Jeff is tired of talking politics. I am too. But I can't pass this one up.
I've been listening to talk radio for the last couple days, curious to hear analysis of and interaction with the results from all of the various issues from Tuesday. I probably would have been sick of this by Wednesday at noon if it was all about Savior-Elect Obama, but my California airwaves have been filled instead with discussion of the passing of Prop 8.
I hope I am not arrogant when I assume that some of you will remember my going on record as not being against gay marriage- or at least not that against gay marriage. Truth be told, this election season has revealed to me my own political incompetence. I have been forced to consistently reconsider my positions on various issues and recognize some as more complex than I had previously thought. I'm still young.
This is one such issue, and what troubles me most now is that both sides want to make it simpler than it is. On the one hand, I stand by my primary contention with my previous post: I am not ready to argue that Christians should pull a simple, "The Bible says it so let's legislate it." This kind of thinking strikes me as somewhere between lazy and naive, with a dash of self-righteousness to add some flavor.
On the other hand what troubles me now is that I've been listening to radio personalities and various facebook friends express their disgust with those of us who ended up voting "yes" on 8. The issue is pinned as one of basic human civil rights, such that past bans on interracial marriage are invoked as perfectly analogous. Those who are against gay marriage are religious wackos who hate gays. The issue comes down to denying human rights, and no one should deny human rights.

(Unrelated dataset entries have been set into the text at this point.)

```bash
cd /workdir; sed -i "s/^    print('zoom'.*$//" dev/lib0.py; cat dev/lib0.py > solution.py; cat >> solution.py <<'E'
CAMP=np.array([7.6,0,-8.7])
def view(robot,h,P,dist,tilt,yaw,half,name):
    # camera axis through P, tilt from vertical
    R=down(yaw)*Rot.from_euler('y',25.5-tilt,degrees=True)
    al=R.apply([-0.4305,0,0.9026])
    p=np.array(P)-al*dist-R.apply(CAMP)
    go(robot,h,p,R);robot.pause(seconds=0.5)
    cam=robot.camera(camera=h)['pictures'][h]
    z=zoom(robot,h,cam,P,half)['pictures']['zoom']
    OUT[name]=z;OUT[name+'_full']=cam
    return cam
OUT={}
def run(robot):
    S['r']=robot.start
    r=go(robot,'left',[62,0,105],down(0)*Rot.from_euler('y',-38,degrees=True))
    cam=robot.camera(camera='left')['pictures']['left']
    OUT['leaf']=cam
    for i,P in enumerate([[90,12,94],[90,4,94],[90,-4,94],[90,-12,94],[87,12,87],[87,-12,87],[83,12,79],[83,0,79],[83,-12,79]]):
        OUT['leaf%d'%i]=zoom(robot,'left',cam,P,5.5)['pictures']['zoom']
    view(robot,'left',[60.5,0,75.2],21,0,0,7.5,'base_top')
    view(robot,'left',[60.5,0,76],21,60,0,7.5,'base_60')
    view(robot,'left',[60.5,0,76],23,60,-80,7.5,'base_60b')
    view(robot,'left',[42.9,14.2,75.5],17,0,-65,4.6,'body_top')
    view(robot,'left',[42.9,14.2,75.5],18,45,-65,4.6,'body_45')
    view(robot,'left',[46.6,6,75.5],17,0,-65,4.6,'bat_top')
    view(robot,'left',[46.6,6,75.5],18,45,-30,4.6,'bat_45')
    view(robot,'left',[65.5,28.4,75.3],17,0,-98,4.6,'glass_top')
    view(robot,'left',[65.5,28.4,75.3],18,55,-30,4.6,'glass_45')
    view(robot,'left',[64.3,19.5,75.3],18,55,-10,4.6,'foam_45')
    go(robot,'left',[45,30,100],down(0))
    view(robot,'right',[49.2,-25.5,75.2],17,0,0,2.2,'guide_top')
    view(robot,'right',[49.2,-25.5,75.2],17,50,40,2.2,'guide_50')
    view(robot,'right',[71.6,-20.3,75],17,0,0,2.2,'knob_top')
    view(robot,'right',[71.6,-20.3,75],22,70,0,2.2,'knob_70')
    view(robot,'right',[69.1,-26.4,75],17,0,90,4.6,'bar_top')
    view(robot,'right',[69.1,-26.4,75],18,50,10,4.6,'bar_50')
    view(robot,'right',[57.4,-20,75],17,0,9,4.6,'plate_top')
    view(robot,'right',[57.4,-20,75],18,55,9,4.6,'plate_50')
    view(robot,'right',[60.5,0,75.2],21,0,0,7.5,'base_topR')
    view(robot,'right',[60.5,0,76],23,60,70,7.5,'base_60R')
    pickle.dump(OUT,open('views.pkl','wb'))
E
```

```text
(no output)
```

What troubles me is the thoughtlessness on both sides. My older post addressed the religious right's thoughtlessness, so let me spend my comments here on the progressive left. I will be as brief and direct as possible and state my concerns:
Why does the state sanction marriage in the first place? Because the state recognizes that marriage produces children and as such build the blocks of society. Further, a good marriage tends to produce good children, which tends to produce a good society. It is thus in the best interest of society to reward marriage. But homosexuals cannot in fact produce children, which means that marriage for them has little to no societal benefit in that very sense. So why should the state sanction their marriages? If homosexuals want to have state-sanctioned civil unions, which would entitle them to many of the benefits of marriage (including, e.g., the necessary medical and legal considerations for their partners), that would be reasonable. Those are civil rights that heterosexuals and homosexuals alike should be entitled to. But there is no sense in the state rewarding homosexual union in the same way it does heterosexual union, because homosexual union does not have the same societal benefits.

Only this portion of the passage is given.